Artificial Intelligence (AI)-enabled Cryogenic Electron Ptychography For Bio-macromolecule Imaging
Student: Yu Lei
Supervisor: Peng Wang
Cryogenic transmission electron microscopy (cryo-EM) with single-particle analysis (SPA) is a powerful method for visualizing a wide range of biological macromolecules in three dimensions (3D) at near-atomic resolution, which can provide direct insights into function and mechanism. Despite these revolutionary advances, it remains a challenge to deal with such small, heterogeneous and/or flexible molecules or complexes. An emerging strategy is based on cryogenic electron ptychography, which has been recently demonstrated by us for phase reconstruction of biological samples under low dose conditions. Ptychography is an emerging computational microscopy technique for acquiring images with resolution beyond the limits imposed by lenses, which has been applied to high resolution x-ray imaging. Due to its high phase-sensitivity, robustness to low electron dose data and the recovery of the sample wavefunction, electron ptychography represents a potentially disruptive change in the rapidly growing field of cryo-EM. The aim of this project is to provide a new computational image restoration framework for visualizing bio-macromolecules in 3D at near-atomic resolution.
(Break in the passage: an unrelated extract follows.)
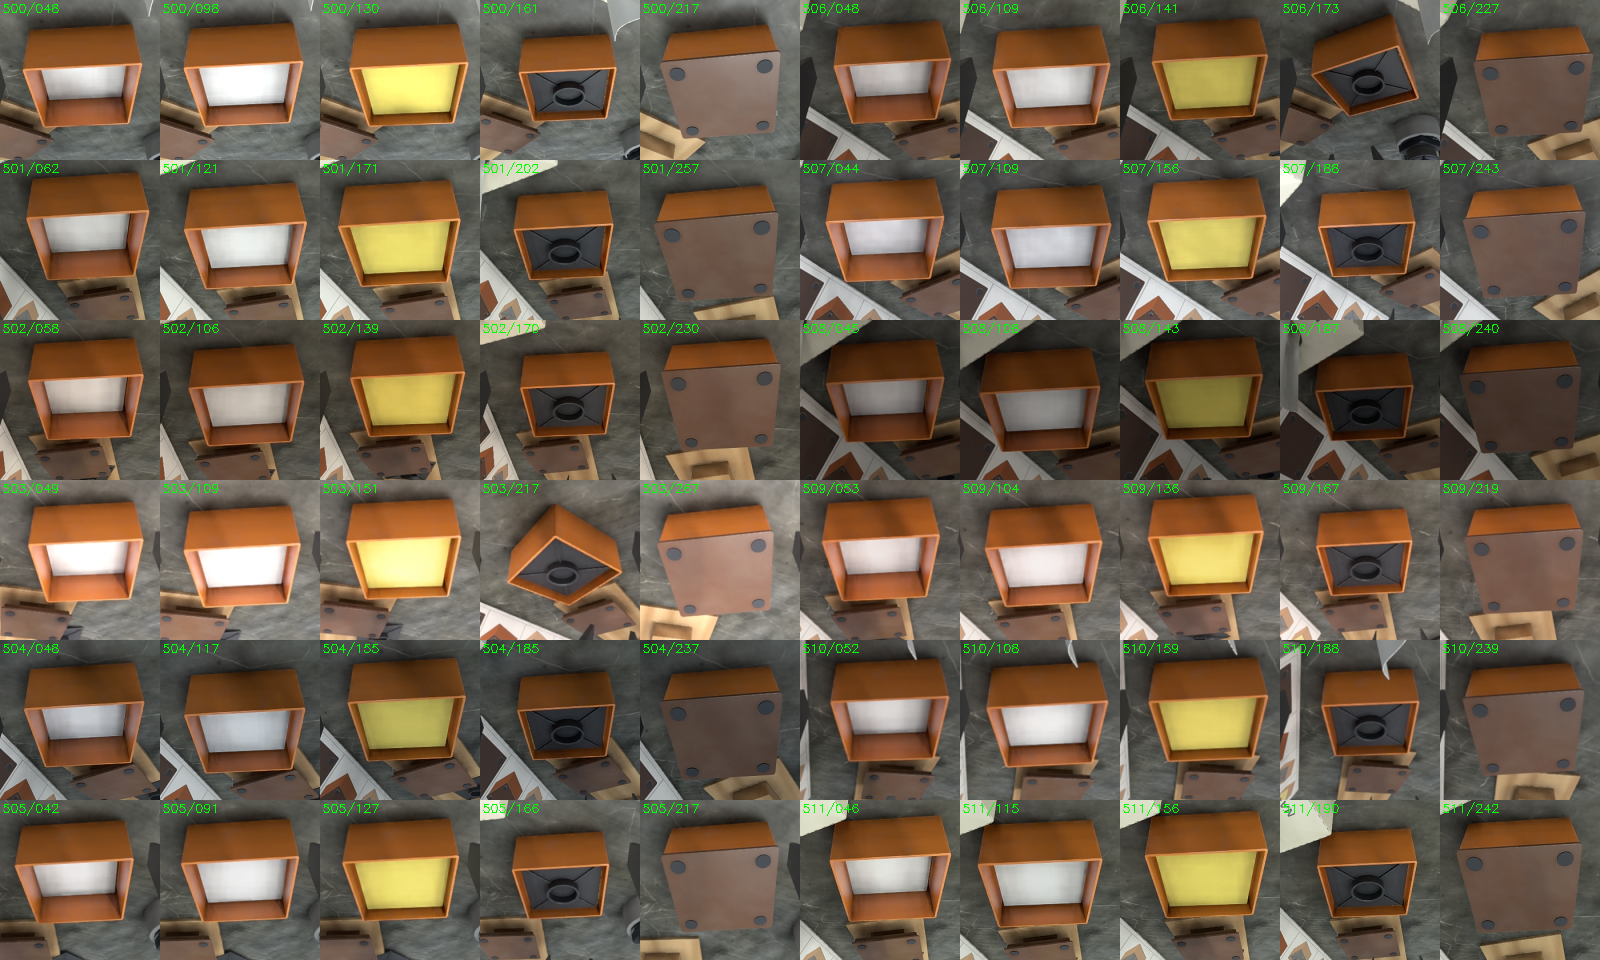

You will base upon artificial intelligence (AI) and machine learning techniques and develop a completely new computational scheme to dramatically speed up the time-consuming ptychographic reconstructions from a large quantity of electron diffraction, and recover high-fidelity phase-contrast images of biological macromolecules at high resolution. Combining with SPA, this AI-enhanced ptychography would potentially reveal and examine the 3D structures of the small molecules in an unbiased and comprehensive manner. You will be exposed to diverse and interdisciplinary research areas in applied mathematics, biological macromolecules, electron microscopy and cryogenics. You will experience an internationally collaborative environment, where you will closely collaborate with international-leading electron microscopists in the Rosalind Franklin Institute, a national research institute, dedicated to developing new technologies to tackle important health research challenges. You will have access to the state-of-the-art JEOL GrandARM with aberration correction, cryo stage, which is the very first and unique purpose-built cryo-EM in the UK for this category of work. You will also work with world-leading structural biologists in the Division of Structural Biology at the University of Oxford.